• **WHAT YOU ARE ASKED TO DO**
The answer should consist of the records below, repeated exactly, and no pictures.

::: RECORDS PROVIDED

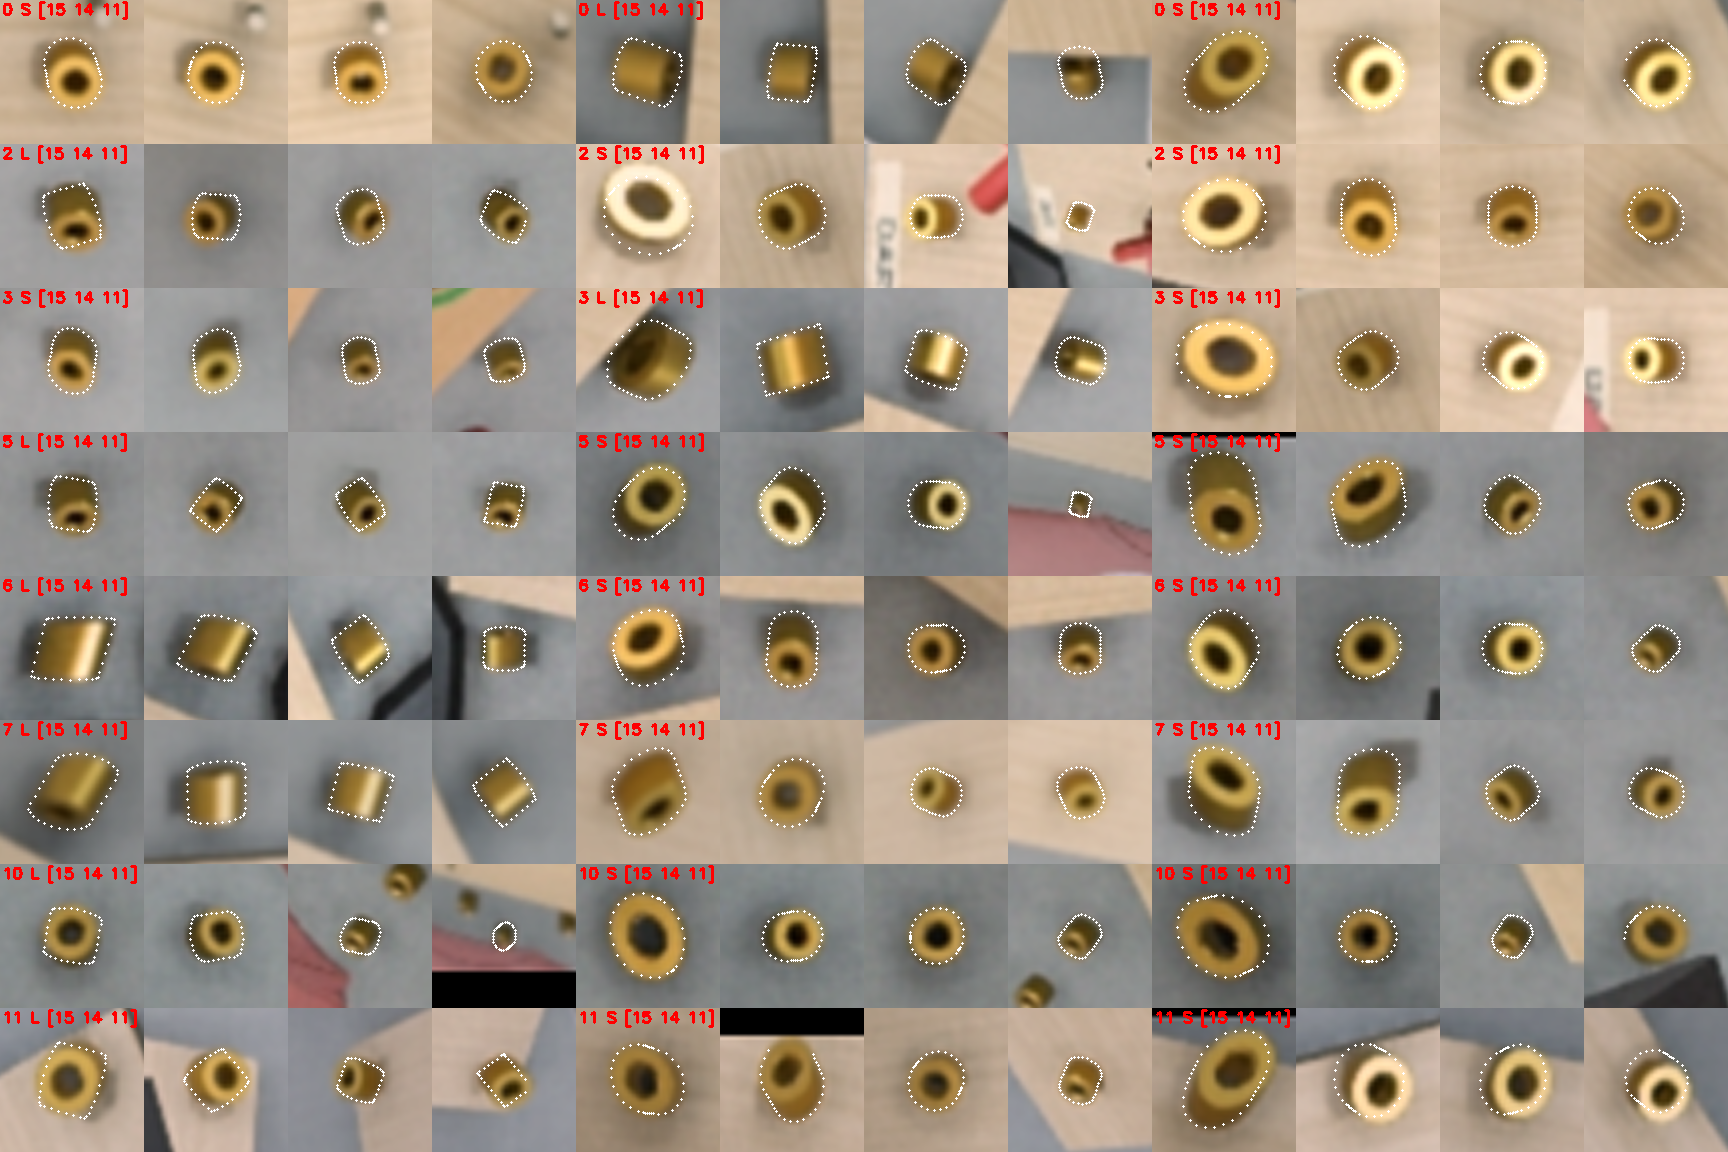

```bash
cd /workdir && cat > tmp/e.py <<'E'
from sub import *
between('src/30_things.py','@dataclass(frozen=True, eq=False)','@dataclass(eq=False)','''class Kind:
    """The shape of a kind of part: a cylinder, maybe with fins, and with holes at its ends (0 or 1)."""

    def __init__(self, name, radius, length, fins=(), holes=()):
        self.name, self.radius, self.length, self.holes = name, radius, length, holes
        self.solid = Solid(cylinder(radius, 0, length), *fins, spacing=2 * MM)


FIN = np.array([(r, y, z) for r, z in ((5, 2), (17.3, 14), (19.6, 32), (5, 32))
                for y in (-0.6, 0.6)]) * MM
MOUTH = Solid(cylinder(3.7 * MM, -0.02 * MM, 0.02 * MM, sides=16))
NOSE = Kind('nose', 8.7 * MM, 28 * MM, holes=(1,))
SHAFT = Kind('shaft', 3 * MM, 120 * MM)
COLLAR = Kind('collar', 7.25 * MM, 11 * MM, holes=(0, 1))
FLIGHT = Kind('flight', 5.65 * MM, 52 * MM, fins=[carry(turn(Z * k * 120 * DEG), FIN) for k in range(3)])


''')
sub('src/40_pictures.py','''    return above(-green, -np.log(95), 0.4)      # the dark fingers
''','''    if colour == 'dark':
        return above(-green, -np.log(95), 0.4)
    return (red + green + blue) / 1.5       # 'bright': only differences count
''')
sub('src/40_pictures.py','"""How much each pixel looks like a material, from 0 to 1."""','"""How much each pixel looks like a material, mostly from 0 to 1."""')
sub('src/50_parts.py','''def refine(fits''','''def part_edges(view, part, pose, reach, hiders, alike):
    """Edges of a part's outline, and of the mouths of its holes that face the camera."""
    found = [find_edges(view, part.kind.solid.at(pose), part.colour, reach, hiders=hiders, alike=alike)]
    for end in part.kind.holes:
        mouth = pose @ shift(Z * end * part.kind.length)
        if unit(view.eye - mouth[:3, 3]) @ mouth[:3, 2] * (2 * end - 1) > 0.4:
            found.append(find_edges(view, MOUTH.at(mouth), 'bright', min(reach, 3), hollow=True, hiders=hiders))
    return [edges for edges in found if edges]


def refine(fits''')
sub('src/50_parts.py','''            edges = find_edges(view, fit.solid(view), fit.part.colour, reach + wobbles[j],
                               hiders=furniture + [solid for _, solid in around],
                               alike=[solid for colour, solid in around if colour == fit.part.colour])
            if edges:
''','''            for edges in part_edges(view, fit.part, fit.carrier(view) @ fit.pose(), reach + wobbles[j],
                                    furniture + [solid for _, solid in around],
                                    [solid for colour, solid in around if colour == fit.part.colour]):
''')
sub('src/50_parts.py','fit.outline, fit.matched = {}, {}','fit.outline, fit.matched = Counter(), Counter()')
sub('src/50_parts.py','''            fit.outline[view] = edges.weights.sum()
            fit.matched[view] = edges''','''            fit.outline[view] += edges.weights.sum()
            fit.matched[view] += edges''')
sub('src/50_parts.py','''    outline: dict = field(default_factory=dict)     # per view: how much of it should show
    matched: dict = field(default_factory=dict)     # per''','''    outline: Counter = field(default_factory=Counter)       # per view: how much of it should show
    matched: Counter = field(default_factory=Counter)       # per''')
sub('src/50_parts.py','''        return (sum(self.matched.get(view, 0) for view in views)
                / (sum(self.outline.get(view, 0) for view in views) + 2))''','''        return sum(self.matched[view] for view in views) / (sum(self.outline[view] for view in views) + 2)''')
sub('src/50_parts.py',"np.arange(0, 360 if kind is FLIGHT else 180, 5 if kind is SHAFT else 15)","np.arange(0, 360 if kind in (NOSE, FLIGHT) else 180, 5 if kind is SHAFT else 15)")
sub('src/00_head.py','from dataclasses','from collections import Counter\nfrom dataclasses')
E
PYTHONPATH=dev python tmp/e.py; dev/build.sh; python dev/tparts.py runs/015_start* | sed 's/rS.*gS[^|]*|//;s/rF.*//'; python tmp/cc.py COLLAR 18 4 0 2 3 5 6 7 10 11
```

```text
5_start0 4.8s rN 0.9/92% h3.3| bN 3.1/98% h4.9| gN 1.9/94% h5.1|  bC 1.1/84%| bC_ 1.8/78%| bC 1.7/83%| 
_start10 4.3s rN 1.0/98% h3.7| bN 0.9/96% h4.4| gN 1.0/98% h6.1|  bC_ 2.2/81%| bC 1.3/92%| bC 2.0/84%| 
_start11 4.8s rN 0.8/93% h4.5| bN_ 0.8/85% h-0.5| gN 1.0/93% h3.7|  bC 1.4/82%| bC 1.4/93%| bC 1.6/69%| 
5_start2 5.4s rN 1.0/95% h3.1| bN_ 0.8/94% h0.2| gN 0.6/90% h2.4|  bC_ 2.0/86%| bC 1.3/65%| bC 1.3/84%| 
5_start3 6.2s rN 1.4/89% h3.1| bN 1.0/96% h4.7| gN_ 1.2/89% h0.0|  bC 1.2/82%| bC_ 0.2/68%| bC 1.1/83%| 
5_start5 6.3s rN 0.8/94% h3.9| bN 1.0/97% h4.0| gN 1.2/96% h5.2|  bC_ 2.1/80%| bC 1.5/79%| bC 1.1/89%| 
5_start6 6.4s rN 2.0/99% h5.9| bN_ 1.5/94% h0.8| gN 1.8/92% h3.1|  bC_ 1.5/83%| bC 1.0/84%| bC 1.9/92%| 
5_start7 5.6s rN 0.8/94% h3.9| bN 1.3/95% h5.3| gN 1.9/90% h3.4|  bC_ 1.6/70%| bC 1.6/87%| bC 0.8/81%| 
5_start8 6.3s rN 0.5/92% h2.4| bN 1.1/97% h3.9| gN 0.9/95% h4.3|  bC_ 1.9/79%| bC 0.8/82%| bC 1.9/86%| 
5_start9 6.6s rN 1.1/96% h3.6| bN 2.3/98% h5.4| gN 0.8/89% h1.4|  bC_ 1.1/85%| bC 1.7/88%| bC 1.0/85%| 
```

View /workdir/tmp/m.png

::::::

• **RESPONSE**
```bash
cd /workdir && cat > tmp/e.py <<'E'
from sub import *
between('src/30_things.py','@dataclass(frozen=True, eq=False)','@dataclass(eq=False)','''class Kind:
    """The shape of a kind of part: a cylinder, maybe with fins, and with holes at its ends (0 or 1)."""

    def __init__(self, name, radius, length, fins=(), holes=()):
        self.name, self.radius, self.length, self.holes = name, radius, length, holes
        self.solid = Solid(cylinder(radius, 0, length), *fins, spacing=2 * MM)


FIN = np.array([(r, y, z) for r, z in ((5, 2), (17.3, 14), (19.6, 32), (5, 32))
                for y in (-0.6, 0.6)]) * MM
MOUTH = Solid(cylinder(3.7 * MM, -0.02 * MM, 0.02 * MM, sides=16))
NOSE = Kind('nose', 8.7 * MM, 28 * MM, holes=(1,))
SHAFT = Kind('shaft', 3 * MM, 120 * MM)
COLLAR = Kind('collar', 7.25 * MM, 11 * MM, holes=(0, 1))
FLIGHT = Kind('flight', 5.65 * MM, 52 * MM, fins=[carry(turn(Z * k * 120 * DEG), FIN) for k in range(3)])


''')
sub('src/40_pictures.py','''    return above(-green, -np.log(95), 0.4)      # the dark fingers
''','''    if colour == 'dark':
        return above(-green, -np.log(95), 0.4)
    return (red + green + blue) / 1.5       # 'bright': only differences count
''')
sub('src/40_pictures.py','"""How much each pixel looks like a material, from 0 to 1."""','"""How much each pixel looks like a material, mostly from 0 to 1."""')
sub('src/50_parts.py','''def refine(fits''','''def part_edges(view, part, pose, reach, hiders, alike):
    """Edges of a part's outline, and of the mouths of its holes that face the camera."""
    found = [find_edges(view, part.kind.solid.at(pose), part.colour, reach, hiders=hiders, alike=alike)]
    for end in part.kind.holes:
        mouth = pose @ shift(Z * end * part.kind.length)
        if unit(view.eye - mouth[:3, 3]) @ mouth[:3, 2] * (2 * end - 1) > 0.4:
            found.append(find_edges(view, MOUTH.at(mouth), 'bright', min(reach, 3), hollow=True, hiders=hiders))
    return [edges for edges in found if edges]


def refine(fits''')
sub('src/50_parts.py','''            edges = find_edges(view, fit.solid(view), fit.part.colour, reach + wobbles[j],
                               hiders=furniture + [solid for _, solid in around],
                               alike=[solid for colour, solid in around if colour == fit.part.colour])
            if edges:
''','''            for edges in part_edges(view, fit.part, fit.carrier(view) @ fit.pose(), reach + wobbles[j],
                                    furniture + [solid for _, solid in around],
                                    [solid for colour, solid in around if colour == fit.part.colour]):
''')
sub('src/50_parts.py','fit.outline, fit.matched = {}, {}','fit.outline, fit.matched = Counter(), Counter()')
sub('src/50_parts.py','''            fit.outline[view] = edges.weights.sum()
            fit.matched[view] = edges''','''            fit.outline[view] += edges.weights.sum()
            fit.matched[view] += edges''')
sub('src/50_parts.py','''    outline: dict = field(default_factory=dict)     # per view: how much of it should show
    matched: dict = field(default_factory=dict)     # per''','''    outline: Counter = field(default_factory=Counter)       # per view: how much of it should show
    matched: Counter = field(default_factory=Counter)       # per''')
sub('src/50_parts.py','''        return (sum(self.matched.get(view, 0) for view in views)
                / (sum(self.outline.get(view, 0) for view in views) + 2))''','''        return sum(self.matched[view] for view in views) / (sum(self.outline[view] for view in views) + 2)''')
sub('src/50_parts.py',"np.arange(0, 360 if kind is FLIGHT else 180, 5 if kind is SHAFT else 15)","np.arange(0, 360 if kind in (NOSE, FLIGHT) else 180, 5 if kind is SHAFT else 15)")
sub('src/00_head.py','from dataclasses','from collections import Counter\nfrom dataclasses')
E
PYTHONPATH=dev python tmp/e.py; dev/build.sh; python dev/tparts.py runs/015_start* | sed 's/rS.*gS[^|]*|//;s/rF.*//'; python tmp/cc.py COLLAR 18 4 0 2 3 5 6 7 10 11
```

```text
5_start0 4.8s rN 0.9/92% h3.3| bN 3.1/98% h4.9| gN 1.9/94% h5.1|  bC 1.1/84%| bC_ 1.8/78%| bC 1.7/83%| 
_start10 4.3s rN 1.0/98% h3.7| bN 0.9/96% h4.4| gN 1.0/98% h6.1|  bC_ 2.2/81%| bC 1.3/92%| bC 2.0/84%| 
_start11 4.8s rN 0.8/93% h4.5| bN_ 0.8/85% h-0.5| gN 1.0/93% h3.7|  bC 1.4/82%| bC 1.4/93%| bC 1.6/69%| 
5_start2 5.4s rN 1.0/95% h3.1| bN_ 0.8/94% h0.2| gN 0.6/90% h2.4|  bC_ 2.0/86%| bC 1.3/65%| bC 1.3/84%| 
5_start3 6.2s rN 1.4/89% h3.1| bN 1.0/96% h4.7| gN_ 1.2/89% h0.0|  bC 1.2/82%| bC_ 0.2/68%| bC 1.1/83%| 
5_start5 6.3s rN 0.8/94% h3.9| bN 1.0/97% h4.0| gN 1.2/96% h5.2|  bC_ 2.1/80%| bC 1.5/79%| bC 1.1/89%| 
5_start6 6.4s rN 2.0/99% h5.9| bN_ 1.5/94% h0.8| gN 1.8/92% h3.1|  bC_ 1.5/83%| bC 1.0/84%| bC 1.9/92%| 
5_start7 5.6s rN 0.8/94% h3.9| bN 1.3/95% h5.3| gN 1.9/90% h3.4|  bC_ 1.6/70%| bC 1.6/87%| bC 0.8/81%| 
5_start8 6.3s rN 0.5/92% h2.4| bN 1.1/97% h3.9| gN 0.9/95% h4.3|  bC_ 1.9/79%| bC 0.8/82%| bC 1.9/86%| 
5_start9 6.6s rN 1.1/96% h3.6| bN 2.3/98% h5.4| gN 0.8/89% h1.4|  bC_ 1.1/85%| bC 1.7/88%| bC 1.0/85%| 
```

View /workdir/tmp/m.png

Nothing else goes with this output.